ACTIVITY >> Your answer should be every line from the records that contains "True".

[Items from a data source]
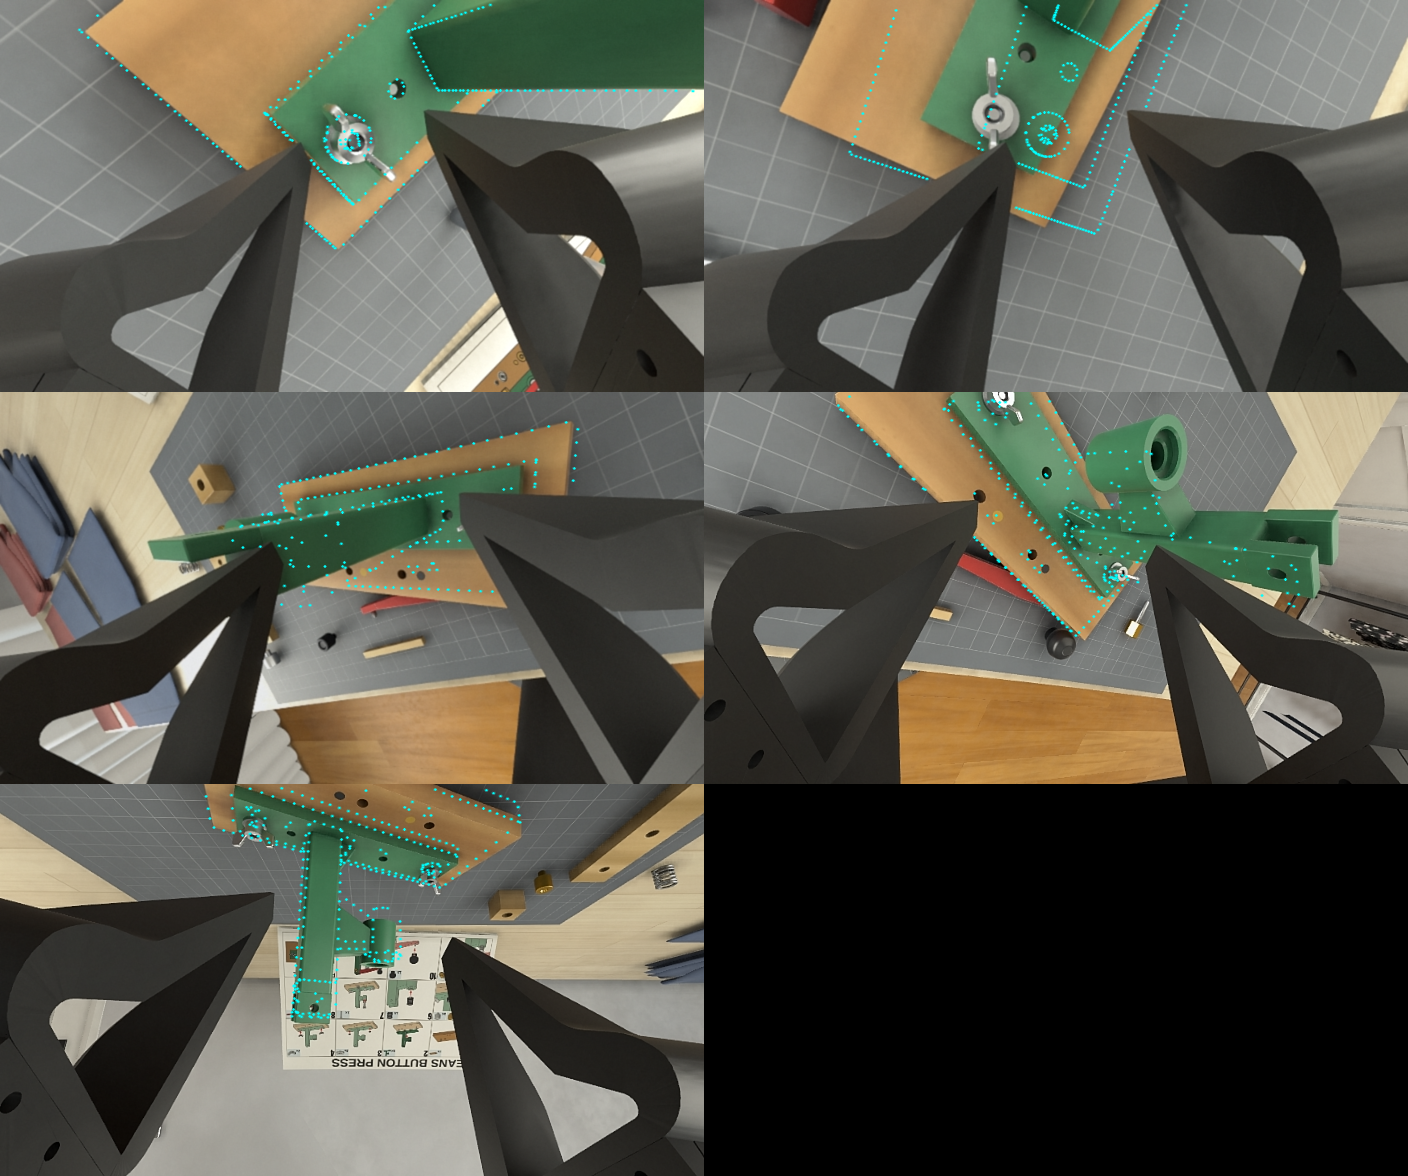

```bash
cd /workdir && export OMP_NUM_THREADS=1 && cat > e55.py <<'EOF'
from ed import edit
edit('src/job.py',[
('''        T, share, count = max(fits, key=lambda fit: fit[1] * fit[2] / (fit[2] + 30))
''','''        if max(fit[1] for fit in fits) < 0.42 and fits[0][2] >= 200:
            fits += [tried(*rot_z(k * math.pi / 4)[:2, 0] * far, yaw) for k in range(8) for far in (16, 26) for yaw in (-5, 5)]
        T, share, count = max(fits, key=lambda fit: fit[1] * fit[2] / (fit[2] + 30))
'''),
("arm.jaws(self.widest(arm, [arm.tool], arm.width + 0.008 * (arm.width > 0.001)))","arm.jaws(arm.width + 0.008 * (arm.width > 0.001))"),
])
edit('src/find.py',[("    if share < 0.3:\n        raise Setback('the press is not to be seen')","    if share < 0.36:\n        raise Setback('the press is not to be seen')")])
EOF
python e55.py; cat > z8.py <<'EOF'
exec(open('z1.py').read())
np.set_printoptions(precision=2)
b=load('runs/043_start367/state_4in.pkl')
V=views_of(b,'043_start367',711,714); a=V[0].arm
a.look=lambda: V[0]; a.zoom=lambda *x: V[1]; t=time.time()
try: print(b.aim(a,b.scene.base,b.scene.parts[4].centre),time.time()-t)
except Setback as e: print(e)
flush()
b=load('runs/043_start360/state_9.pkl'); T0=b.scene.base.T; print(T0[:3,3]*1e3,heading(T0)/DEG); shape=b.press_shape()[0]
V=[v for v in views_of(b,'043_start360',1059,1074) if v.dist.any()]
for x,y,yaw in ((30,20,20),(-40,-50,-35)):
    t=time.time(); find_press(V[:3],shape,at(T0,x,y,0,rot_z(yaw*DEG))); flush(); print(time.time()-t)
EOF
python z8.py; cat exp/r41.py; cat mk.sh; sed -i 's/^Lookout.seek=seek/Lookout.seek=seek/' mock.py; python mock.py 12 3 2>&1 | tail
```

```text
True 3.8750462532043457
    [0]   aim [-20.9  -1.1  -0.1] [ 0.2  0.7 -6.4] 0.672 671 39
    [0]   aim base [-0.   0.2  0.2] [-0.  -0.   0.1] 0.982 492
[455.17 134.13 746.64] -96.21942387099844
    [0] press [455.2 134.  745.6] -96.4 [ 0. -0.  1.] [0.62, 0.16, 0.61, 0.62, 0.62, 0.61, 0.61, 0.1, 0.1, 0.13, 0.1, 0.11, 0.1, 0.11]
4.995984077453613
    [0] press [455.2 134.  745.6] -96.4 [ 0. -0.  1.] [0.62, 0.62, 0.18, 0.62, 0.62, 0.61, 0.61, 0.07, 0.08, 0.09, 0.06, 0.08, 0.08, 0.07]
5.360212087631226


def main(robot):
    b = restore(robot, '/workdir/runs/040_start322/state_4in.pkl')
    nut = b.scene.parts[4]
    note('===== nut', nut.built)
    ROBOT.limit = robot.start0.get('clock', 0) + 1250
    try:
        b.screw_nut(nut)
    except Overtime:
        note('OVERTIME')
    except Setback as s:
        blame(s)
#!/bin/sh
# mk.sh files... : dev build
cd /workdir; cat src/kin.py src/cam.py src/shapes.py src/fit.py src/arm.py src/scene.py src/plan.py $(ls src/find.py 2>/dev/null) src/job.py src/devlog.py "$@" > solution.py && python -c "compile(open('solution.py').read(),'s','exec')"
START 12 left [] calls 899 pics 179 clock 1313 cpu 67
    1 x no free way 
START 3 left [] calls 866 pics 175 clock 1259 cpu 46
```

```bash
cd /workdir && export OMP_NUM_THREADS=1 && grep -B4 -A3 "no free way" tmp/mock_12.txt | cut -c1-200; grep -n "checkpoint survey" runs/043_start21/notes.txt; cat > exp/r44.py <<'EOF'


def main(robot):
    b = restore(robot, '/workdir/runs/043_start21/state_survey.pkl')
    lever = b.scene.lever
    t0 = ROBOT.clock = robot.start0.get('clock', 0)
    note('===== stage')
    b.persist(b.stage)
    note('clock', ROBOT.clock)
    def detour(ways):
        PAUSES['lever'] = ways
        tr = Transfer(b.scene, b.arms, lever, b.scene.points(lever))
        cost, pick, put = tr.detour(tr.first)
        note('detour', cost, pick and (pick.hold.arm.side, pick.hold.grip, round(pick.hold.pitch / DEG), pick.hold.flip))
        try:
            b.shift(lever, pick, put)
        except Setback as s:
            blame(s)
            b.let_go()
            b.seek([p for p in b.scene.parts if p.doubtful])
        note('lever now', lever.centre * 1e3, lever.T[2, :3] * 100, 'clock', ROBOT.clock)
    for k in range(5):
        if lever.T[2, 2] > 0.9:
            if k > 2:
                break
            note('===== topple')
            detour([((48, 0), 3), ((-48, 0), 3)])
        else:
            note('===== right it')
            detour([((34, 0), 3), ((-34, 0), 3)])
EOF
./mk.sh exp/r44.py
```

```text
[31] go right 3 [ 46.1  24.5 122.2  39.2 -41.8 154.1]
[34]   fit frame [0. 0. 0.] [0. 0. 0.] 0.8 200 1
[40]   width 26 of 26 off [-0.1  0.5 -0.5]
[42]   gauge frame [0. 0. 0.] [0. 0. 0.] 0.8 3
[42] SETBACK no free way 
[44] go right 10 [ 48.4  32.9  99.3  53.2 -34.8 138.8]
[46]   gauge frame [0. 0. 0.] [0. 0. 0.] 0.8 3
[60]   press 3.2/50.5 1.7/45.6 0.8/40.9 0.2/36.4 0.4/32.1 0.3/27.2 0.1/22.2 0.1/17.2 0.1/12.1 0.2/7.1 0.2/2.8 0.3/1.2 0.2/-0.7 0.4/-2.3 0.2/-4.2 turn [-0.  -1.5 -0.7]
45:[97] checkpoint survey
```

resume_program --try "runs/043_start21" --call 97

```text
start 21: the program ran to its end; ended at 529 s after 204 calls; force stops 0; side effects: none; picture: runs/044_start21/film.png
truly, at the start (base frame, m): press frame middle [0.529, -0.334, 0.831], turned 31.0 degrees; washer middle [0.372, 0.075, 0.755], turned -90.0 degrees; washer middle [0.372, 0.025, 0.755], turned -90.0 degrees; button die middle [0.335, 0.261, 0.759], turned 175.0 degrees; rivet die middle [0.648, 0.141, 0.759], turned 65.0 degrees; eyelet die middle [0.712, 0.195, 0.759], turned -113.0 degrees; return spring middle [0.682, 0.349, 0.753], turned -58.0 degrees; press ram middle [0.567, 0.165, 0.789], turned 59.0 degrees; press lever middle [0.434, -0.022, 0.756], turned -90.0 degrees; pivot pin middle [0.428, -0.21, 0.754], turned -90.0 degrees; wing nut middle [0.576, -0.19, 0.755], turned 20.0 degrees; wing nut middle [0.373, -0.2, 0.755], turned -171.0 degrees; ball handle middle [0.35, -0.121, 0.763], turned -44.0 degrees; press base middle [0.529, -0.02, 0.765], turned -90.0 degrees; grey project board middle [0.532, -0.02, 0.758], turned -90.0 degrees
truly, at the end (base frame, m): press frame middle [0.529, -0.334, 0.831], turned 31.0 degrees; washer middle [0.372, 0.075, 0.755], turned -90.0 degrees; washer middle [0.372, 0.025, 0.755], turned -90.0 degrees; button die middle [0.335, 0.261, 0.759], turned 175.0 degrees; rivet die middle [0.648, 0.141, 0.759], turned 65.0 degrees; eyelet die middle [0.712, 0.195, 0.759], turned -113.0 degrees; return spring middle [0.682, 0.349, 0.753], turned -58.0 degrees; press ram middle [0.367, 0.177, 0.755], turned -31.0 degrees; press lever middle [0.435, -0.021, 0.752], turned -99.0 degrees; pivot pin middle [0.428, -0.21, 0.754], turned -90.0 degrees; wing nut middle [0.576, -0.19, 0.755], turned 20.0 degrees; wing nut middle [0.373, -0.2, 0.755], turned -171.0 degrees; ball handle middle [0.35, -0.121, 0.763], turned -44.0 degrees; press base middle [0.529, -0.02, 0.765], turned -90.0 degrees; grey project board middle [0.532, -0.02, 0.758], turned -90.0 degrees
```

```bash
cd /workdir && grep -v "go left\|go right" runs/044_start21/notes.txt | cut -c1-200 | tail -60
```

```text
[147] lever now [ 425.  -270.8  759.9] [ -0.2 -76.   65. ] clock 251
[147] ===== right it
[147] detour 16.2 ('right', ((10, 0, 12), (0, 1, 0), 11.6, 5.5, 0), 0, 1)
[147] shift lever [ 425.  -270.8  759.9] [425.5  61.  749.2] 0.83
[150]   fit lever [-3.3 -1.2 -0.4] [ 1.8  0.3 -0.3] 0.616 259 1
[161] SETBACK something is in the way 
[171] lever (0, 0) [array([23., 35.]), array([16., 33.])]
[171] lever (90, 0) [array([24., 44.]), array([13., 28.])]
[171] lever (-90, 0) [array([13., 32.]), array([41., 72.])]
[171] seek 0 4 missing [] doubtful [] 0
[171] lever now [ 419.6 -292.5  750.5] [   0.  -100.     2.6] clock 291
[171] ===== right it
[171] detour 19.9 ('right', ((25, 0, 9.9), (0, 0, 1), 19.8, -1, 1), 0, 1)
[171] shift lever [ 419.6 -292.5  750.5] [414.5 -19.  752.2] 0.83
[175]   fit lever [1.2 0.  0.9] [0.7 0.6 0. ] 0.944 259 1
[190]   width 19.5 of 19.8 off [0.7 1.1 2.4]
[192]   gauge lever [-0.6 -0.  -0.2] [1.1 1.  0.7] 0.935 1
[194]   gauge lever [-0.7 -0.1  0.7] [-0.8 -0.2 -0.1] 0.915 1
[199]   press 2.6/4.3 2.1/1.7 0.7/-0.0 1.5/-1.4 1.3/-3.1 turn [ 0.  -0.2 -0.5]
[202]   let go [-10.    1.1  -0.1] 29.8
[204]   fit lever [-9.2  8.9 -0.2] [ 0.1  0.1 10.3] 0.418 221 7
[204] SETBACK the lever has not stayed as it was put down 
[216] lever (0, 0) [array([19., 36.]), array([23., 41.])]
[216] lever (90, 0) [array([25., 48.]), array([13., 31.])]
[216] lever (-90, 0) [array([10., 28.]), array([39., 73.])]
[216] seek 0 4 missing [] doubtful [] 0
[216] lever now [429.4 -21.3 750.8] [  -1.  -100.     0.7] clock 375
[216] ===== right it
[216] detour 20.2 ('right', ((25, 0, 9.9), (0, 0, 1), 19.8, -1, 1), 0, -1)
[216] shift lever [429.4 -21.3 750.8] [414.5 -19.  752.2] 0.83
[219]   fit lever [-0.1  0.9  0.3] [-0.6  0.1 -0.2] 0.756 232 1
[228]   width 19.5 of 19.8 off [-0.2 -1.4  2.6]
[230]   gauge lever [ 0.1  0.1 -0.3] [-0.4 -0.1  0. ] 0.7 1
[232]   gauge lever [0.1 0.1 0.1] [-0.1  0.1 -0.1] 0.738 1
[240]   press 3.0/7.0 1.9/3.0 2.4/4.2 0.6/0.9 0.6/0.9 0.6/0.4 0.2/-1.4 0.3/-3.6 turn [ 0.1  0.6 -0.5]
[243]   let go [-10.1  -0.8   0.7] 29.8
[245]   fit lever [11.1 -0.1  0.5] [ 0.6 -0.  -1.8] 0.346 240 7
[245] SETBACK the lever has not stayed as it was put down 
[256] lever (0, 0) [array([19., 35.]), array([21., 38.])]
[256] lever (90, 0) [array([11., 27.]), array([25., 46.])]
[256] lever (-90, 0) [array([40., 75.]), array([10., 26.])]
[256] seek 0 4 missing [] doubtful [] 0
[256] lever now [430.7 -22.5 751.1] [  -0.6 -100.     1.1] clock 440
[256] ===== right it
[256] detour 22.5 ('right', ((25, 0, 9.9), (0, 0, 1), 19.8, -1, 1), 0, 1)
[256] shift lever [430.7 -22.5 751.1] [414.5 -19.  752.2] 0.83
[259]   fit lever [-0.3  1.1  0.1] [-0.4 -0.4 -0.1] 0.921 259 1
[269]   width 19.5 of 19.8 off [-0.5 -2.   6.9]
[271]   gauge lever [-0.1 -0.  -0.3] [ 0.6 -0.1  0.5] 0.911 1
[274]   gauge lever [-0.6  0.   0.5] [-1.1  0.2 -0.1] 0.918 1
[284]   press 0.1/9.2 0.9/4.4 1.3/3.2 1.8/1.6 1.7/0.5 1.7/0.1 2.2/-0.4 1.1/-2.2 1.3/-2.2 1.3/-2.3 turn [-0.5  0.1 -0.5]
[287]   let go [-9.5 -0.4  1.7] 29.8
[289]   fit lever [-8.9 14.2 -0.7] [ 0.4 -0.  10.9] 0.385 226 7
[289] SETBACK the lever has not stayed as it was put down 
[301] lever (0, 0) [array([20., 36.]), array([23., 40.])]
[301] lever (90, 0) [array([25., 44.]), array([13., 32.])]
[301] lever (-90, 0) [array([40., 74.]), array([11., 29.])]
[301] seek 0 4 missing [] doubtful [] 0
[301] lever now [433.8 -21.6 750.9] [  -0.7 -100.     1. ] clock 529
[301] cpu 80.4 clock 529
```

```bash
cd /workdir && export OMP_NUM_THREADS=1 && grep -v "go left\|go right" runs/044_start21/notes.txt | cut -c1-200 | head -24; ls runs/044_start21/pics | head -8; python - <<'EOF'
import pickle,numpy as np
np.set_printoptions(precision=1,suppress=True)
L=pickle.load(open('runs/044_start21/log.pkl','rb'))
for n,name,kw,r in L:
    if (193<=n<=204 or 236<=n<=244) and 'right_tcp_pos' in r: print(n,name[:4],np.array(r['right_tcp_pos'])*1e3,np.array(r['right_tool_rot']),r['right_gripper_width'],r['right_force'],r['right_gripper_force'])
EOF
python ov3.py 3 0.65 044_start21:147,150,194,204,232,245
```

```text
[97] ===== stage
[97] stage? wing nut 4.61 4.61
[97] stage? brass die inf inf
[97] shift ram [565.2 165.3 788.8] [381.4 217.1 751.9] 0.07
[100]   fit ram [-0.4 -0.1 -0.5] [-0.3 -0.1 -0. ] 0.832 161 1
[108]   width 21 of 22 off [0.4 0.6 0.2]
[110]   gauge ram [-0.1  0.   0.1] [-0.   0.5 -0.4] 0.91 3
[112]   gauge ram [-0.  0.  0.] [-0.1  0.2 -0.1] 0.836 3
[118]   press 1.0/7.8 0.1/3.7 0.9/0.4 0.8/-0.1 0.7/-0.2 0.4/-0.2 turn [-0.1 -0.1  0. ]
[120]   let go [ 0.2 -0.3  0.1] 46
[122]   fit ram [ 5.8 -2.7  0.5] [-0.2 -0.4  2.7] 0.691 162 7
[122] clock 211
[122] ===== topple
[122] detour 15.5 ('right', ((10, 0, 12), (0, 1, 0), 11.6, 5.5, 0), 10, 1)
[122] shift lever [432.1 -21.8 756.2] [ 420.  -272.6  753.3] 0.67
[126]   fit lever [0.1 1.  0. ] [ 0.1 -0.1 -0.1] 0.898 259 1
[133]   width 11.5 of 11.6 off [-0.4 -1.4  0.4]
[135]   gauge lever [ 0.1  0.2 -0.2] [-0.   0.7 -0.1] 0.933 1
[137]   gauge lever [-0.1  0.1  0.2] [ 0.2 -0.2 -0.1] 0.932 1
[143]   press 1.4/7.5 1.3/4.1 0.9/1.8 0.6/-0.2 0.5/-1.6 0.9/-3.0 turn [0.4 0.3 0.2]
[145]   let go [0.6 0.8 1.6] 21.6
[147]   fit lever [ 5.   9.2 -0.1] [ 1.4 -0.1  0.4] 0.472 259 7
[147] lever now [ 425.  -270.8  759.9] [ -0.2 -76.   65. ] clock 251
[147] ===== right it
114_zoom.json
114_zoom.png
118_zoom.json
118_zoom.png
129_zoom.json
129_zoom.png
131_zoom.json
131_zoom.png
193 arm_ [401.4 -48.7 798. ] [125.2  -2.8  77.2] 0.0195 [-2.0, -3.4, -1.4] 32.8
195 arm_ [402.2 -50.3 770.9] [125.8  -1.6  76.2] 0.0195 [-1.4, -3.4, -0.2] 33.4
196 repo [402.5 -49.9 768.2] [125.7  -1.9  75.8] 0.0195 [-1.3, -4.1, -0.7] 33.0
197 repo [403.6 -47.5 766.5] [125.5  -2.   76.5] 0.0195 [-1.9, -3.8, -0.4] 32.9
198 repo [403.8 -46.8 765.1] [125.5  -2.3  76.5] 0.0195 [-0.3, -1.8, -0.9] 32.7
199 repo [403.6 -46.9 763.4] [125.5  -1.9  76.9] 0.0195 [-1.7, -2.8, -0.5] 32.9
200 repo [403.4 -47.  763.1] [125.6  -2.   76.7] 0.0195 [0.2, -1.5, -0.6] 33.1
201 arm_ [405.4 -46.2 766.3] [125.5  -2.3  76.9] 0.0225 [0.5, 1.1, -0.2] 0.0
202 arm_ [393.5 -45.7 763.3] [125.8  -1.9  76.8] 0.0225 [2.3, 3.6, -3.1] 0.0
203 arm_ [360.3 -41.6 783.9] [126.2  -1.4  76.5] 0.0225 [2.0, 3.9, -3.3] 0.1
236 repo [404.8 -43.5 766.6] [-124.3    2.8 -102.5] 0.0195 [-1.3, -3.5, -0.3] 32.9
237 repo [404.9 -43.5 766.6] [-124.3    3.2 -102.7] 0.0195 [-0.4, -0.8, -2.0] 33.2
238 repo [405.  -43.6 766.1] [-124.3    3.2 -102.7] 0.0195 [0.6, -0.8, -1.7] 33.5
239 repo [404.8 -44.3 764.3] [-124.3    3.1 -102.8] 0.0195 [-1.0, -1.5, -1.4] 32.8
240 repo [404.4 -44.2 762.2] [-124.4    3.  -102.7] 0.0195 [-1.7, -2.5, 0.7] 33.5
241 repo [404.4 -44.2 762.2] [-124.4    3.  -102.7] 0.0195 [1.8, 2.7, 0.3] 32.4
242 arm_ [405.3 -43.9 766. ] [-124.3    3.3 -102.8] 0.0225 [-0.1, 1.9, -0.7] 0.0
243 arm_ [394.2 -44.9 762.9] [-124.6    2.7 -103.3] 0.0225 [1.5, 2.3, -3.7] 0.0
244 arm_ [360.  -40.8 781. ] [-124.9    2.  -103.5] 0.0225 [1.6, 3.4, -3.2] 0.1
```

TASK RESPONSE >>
True 3.8750462532043457
np.set_printoptions(precision=1,suppress=True)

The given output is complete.